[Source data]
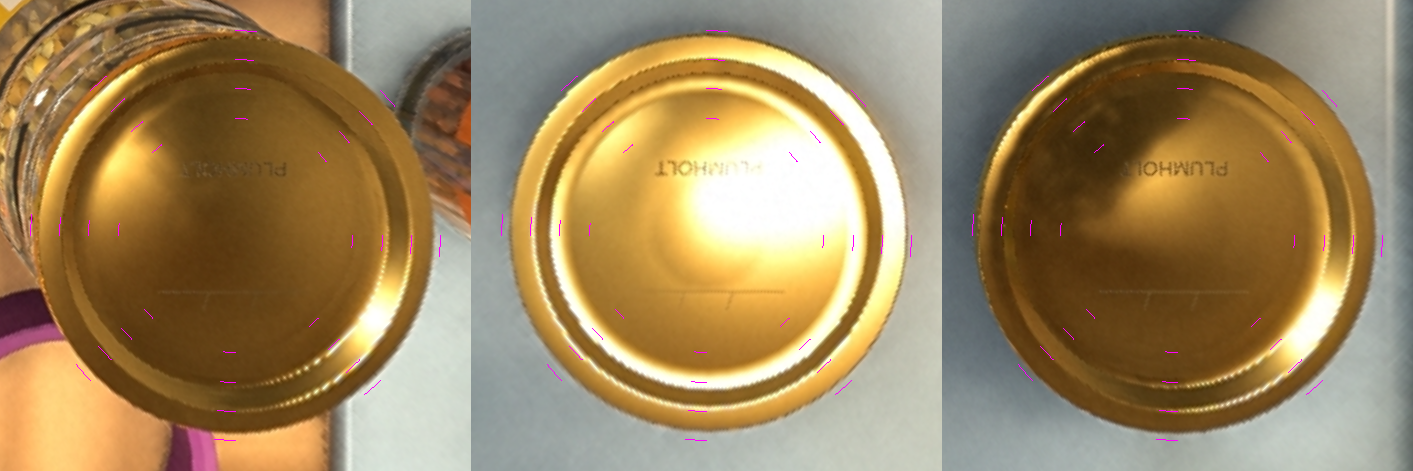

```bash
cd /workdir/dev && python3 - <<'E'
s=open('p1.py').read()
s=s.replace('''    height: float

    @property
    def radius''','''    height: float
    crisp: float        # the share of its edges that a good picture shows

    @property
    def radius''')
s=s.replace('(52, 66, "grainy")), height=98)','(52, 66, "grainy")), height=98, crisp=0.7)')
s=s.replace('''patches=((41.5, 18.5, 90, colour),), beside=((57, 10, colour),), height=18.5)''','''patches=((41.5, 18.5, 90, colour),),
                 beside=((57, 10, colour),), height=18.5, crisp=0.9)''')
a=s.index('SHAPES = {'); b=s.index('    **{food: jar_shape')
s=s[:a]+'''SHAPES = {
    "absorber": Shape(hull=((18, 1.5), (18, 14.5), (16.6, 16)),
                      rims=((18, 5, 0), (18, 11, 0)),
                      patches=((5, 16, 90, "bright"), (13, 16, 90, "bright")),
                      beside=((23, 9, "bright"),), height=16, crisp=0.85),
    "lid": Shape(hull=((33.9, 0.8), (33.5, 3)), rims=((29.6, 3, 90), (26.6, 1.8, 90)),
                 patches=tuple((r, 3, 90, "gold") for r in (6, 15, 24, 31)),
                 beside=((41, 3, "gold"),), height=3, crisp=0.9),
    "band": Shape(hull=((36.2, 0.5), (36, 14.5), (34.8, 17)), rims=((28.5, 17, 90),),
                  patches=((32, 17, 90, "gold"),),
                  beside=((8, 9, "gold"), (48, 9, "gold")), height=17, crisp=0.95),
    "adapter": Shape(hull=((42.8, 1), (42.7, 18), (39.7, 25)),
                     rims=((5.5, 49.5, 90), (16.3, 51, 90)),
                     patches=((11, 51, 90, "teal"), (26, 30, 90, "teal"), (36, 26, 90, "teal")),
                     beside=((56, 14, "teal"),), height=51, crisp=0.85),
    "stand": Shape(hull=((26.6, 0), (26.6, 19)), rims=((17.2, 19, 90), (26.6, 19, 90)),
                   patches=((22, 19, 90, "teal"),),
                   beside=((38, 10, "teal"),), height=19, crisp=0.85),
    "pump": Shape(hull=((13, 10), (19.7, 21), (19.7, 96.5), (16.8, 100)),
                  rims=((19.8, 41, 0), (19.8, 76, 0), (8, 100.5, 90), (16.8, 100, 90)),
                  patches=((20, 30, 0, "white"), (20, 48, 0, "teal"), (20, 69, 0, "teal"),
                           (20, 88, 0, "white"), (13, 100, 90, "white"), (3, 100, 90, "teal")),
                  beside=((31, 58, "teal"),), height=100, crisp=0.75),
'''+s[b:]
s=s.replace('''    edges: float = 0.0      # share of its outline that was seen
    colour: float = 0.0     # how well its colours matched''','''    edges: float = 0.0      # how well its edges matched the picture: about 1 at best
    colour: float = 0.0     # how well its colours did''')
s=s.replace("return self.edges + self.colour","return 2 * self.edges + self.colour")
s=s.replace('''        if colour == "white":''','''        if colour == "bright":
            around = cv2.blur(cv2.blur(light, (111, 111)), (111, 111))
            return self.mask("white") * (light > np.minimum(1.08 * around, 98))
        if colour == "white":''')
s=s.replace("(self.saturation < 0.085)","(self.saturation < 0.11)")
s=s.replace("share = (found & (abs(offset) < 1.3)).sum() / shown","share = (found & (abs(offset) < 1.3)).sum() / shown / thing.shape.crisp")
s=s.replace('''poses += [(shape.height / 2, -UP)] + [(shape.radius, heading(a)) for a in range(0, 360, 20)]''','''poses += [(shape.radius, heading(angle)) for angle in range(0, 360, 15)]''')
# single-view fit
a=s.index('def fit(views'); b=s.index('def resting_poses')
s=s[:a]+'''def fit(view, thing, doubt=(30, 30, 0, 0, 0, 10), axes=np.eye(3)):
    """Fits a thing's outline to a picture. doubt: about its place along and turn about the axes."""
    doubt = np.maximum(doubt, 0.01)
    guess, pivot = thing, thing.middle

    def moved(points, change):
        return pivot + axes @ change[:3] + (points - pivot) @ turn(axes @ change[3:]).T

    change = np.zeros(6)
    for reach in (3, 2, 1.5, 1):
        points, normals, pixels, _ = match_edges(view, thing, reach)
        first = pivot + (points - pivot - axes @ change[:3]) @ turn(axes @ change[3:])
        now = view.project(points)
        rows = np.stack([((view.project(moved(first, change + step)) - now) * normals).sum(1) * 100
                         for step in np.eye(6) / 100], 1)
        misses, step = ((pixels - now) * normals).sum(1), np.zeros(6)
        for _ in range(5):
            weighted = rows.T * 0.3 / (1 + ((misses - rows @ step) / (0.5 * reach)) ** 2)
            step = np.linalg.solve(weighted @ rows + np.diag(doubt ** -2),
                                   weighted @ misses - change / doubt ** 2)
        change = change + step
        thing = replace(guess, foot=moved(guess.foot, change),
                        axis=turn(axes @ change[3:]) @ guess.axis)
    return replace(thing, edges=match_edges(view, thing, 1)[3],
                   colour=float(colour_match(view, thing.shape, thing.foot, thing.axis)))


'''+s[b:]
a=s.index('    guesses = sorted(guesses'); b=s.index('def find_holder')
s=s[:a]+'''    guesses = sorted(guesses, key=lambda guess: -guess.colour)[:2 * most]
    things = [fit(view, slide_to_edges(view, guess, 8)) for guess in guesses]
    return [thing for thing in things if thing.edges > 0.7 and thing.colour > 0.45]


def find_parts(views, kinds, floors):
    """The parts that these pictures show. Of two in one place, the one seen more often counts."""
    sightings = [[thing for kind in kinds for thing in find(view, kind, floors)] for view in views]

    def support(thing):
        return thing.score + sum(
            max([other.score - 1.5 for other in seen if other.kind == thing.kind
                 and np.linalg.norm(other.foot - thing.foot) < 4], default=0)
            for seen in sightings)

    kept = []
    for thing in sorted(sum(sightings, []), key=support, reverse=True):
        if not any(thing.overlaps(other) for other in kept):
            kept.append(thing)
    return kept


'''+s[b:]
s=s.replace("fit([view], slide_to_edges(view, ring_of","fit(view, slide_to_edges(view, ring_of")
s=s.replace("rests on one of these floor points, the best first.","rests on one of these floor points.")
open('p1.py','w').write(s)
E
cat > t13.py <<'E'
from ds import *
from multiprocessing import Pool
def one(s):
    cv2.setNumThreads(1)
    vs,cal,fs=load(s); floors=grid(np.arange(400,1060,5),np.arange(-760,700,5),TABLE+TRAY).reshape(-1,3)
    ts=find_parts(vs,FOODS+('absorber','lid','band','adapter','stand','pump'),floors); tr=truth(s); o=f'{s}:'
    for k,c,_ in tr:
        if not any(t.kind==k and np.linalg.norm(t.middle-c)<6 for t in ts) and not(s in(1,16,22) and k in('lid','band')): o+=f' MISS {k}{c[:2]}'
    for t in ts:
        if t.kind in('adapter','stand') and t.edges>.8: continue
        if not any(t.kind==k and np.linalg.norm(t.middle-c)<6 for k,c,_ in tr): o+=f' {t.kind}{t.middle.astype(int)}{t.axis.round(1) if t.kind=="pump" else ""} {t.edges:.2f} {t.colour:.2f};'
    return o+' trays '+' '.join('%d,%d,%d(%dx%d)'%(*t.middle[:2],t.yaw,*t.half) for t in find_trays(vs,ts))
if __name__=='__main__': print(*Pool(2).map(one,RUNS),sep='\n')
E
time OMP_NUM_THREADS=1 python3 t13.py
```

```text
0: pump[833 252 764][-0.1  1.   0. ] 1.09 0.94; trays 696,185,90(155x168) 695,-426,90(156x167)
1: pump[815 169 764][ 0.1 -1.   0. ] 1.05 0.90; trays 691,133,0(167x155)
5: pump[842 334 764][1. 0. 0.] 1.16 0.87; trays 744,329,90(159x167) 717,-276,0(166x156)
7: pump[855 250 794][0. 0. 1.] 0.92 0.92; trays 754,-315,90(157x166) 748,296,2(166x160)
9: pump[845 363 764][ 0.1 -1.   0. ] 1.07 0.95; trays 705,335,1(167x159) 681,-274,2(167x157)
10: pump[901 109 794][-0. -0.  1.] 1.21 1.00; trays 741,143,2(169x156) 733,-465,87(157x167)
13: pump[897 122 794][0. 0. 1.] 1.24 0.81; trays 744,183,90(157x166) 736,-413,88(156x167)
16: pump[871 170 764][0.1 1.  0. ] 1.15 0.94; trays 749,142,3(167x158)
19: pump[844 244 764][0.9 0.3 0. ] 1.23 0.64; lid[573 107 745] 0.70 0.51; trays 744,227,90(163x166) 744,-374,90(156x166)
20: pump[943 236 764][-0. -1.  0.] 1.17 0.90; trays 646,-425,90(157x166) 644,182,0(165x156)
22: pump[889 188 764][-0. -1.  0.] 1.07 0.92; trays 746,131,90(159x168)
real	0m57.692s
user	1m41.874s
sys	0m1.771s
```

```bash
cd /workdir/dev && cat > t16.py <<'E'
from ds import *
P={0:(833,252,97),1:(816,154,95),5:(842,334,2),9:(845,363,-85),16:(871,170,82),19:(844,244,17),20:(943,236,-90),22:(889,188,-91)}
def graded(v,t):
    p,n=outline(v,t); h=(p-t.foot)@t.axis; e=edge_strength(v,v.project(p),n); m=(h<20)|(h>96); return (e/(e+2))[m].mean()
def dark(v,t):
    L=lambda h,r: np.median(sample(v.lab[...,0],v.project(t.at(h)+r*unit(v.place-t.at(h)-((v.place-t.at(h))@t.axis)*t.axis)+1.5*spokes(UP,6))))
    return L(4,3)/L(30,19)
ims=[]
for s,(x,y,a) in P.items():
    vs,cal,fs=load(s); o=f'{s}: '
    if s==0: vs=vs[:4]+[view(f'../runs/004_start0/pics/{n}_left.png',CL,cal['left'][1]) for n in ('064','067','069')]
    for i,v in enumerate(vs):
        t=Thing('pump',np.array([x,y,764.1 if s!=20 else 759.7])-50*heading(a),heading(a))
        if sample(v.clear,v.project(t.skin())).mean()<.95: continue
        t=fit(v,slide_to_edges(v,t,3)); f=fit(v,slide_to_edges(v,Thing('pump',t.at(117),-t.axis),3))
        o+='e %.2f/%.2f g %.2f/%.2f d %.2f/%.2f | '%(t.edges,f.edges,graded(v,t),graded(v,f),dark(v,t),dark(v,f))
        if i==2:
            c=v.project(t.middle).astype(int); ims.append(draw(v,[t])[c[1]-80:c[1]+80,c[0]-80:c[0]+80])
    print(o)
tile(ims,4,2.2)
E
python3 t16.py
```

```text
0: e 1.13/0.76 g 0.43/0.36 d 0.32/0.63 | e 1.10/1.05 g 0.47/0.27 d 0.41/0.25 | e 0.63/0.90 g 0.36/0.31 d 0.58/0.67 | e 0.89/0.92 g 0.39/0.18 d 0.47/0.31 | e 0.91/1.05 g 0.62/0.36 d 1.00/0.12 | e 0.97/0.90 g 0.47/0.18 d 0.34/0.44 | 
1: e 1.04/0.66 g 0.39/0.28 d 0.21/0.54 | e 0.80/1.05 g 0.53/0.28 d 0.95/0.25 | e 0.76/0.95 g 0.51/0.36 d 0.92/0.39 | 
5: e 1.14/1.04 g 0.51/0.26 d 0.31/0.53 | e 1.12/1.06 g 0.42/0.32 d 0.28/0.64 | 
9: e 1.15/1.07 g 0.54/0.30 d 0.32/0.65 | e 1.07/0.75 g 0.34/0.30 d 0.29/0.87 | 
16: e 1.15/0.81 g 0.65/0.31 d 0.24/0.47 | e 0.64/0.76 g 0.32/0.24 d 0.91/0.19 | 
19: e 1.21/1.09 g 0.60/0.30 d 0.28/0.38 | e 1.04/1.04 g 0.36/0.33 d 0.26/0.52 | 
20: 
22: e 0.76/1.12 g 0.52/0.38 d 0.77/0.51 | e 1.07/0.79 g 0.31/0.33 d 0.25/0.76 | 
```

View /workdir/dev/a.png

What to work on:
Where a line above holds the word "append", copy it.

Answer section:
            kept.append(thing)
            c=v.project(t.middle).astype(int); ims.append(draw(v,[t])[c[1]-80:c[1]+80,c[0]-80:c[0]+80])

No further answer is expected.